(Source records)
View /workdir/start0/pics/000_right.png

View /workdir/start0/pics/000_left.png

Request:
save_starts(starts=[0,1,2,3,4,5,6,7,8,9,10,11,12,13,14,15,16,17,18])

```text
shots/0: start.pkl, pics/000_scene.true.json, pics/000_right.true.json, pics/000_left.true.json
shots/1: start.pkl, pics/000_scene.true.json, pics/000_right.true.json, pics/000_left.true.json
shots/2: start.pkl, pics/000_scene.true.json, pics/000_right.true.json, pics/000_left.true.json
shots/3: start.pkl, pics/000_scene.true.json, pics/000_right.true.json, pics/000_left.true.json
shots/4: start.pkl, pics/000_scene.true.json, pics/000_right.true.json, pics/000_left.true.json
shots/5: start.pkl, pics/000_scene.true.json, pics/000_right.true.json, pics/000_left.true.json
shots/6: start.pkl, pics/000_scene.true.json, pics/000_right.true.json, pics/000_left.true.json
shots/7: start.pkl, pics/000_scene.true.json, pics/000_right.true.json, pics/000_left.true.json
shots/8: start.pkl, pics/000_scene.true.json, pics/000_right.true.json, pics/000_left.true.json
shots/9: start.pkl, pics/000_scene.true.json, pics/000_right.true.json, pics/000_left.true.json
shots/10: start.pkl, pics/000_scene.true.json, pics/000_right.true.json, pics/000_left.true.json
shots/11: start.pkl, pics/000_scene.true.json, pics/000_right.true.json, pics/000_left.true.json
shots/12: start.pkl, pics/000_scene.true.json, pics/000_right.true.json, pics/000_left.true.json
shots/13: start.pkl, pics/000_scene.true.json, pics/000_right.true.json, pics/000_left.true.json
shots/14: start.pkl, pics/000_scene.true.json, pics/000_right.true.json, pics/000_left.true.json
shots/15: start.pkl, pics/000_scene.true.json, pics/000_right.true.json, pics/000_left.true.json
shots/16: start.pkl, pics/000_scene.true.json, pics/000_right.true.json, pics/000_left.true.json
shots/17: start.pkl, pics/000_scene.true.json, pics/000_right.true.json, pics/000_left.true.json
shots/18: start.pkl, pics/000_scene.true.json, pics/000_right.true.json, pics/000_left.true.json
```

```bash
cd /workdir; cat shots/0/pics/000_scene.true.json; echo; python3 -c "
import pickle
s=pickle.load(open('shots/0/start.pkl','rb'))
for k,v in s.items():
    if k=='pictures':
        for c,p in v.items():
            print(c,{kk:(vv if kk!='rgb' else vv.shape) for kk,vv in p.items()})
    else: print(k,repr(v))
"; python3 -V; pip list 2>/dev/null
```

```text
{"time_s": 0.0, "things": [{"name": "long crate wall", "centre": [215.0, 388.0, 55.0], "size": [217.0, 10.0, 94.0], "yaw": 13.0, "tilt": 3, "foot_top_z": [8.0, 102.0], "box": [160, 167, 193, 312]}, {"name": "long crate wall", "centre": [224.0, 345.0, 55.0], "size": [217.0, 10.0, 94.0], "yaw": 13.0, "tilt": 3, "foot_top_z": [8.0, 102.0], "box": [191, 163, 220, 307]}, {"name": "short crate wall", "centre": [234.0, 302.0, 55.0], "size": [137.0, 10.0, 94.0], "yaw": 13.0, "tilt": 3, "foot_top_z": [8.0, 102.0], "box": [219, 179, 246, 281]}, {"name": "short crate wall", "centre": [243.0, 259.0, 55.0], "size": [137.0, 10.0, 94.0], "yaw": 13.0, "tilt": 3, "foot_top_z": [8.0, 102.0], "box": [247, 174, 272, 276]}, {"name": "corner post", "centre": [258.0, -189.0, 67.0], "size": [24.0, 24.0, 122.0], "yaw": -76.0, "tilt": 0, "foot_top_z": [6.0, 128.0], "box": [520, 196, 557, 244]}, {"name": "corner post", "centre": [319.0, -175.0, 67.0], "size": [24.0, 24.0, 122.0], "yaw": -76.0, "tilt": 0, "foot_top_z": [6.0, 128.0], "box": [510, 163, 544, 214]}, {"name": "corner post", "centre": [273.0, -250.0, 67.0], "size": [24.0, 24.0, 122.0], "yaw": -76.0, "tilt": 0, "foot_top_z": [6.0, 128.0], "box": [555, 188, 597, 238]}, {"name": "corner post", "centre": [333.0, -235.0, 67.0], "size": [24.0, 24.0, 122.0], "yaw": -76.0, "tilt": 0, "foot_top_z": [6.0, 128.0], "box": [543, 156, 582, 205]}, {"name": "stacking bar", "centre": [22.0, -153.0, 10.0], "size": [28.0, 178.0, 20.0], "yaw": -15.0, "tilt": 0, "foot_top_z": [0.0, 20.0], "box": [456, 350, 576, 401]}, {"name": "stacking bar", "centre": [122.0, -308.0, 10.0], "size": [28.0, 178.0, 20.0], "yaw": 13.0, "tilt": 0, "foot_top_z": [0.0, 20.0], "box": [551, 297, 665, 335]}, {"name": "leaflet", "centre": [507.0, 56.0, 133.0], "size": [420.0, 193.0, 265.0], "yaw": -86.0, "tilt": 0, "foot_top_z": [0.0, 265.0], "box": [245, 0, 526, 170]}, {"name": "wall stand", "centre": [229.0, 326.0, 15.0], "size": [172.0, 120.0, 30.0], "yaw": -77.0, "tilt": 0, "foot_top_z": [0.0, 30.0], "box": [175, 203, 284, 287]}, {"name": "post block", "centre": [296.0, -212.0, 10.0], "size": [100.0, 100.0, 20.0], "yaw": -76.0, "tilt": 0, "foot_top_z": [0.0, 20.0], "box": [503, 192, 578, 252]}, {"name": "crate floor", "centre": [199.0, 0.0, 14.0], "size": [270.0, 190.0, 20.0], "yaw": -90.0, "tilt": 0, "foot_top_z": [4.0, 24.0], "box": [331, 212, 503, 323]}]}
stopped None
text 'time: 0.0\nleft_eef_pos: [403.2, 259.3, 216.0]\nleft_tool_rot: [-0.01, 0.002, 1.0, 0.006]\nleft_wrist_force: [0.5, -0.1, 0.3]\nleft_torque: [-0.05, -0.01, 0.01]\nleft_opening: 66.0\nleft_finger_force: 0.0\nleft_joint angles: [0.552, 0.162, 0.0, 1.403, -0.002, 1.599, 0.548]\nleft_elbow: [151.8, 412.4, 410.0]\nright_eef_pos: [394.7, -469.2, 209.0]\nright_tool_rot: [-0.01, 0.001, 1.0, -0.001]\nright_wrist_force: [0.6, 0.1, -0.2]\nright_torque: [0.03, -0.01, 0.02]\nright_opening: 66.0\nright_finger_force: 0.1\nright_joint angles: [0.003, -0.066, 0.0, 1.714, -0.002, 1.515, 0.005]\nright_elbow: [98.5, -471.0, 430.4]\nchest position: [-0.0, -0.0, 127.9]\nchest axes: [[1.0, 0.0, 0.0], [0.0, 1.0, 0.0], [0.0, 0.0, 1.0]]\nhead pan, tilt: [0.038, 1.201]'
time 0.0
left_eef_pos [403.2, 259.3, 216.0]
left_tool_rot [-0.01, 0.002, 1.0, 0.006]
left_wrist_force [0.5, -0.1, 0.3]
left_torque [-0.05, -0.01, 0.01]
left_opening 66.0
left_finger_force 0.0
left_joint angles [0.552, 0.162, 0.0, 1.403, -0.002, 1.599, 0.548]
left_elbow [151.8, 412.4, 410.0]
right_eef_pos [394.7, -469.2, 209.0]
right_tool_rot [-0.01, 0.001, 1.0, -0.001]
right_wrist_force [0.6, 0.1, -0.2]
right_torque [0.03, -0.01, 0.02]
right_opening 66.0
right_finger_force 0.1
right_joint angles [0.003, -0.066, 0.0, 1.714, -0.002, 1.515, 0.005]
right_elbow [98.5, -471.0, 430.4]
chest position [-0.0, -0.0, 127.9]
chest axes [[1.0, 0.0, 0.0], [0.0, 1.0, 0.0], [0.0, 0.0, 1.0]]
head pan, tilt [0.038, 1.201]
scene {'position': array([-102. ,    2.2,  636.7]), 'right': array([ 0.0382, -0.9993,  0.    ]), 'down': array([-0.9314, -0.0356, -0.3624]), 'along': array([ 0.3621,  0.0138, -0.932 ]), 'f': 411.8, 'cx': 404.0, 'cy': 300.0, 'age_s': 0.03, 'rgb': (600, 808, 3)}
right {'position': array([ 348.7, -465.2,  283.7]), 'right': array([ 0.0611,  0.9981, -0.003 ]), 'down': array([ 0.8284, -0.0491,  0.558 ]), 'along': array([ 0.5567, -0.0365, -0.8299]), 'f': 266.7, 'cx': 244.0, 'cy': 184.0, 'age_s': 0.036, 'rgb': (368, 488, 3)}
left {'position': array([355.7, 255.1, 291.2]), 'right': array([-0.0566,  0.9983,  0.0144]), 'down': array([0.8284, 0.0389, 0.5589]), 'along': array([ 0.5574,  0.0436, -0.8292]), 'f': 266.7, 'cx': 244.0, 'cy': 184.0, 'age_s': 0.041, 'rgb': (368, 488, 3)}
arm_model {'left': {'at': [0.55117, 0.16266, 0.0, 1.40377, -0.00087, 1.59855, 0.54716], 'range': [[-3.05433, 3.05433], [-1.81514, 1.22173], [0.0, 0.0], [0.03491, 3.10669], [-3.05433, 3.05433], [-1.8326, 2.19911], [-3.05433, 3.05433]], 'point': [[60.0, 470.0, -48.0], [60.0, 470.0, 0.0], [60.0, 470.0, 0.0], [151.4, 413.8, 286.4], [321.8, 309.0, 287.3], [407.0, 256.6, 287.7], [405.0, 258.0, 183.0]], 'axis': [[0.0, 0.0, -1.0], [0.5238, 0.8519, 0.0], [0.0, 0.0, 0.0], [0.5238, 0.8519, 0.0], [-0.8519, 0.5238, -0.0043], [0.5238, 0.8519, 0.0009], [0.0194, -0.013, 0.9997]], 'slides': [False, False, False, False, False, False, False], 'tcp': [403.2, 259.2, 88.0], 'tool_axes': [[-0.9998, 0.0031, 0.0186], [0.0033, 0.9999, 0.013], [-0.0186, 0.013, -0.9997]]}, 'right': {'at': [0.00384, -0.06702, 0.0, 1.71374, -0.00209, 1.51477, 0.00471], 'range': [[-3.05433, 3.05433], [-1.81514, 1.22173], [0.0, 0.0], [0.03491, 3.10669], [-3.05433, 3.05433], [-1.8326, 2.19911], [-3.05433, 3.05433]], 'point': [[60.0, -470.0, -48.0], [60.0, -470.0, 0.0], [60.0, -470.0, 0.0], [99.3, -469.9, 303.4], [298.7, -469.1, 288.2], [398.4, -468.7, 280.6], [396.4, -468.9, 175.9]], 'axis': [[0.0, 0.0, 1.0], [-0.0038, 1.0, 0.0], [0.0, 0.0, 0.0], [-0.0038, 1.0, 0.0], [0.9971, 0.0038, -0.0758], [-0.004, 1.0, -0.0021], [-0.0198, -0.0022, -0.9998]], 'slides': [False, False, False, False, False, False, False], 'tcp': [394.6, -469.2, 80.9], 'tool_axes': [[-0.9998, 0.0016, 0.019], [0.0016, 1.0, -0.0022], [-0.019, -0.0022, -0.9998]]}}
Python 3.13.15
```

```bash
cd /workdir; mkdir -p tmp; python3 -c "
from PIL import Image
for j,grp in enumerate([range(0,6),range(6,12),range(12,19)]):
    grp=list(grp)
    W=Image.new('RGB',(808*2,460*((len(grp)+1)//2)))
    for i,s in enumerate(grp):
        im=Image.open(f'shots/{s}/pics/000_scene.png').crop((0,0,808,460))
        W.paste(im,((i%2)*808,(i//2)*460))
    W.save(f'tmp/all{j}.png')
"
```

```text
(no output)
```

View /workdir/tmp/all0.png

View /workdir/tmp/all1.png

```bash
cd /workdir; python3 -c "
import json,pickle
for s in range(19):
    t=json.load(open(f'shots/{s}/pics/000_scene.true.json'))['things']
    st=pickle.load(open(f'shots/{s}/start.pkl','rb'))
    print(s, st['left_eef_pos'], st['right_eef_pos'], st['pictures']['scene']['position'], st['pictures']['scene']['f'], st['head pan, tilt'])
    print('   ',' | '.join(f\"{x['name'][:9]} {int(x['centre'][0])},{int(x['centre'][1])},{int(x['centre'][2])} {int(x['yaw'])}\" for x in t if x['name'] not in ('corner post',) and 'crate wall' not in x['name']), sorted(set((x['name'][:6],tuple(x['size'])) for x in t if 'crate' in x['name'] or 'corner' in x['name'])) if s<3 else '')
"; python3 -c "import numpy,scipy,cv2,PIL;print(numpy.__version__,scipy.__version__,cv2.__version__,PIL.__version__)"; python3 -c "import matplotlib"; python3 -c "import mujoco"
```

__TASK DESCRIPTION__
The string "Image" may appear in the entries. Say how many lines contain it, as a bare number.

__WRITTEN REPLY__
3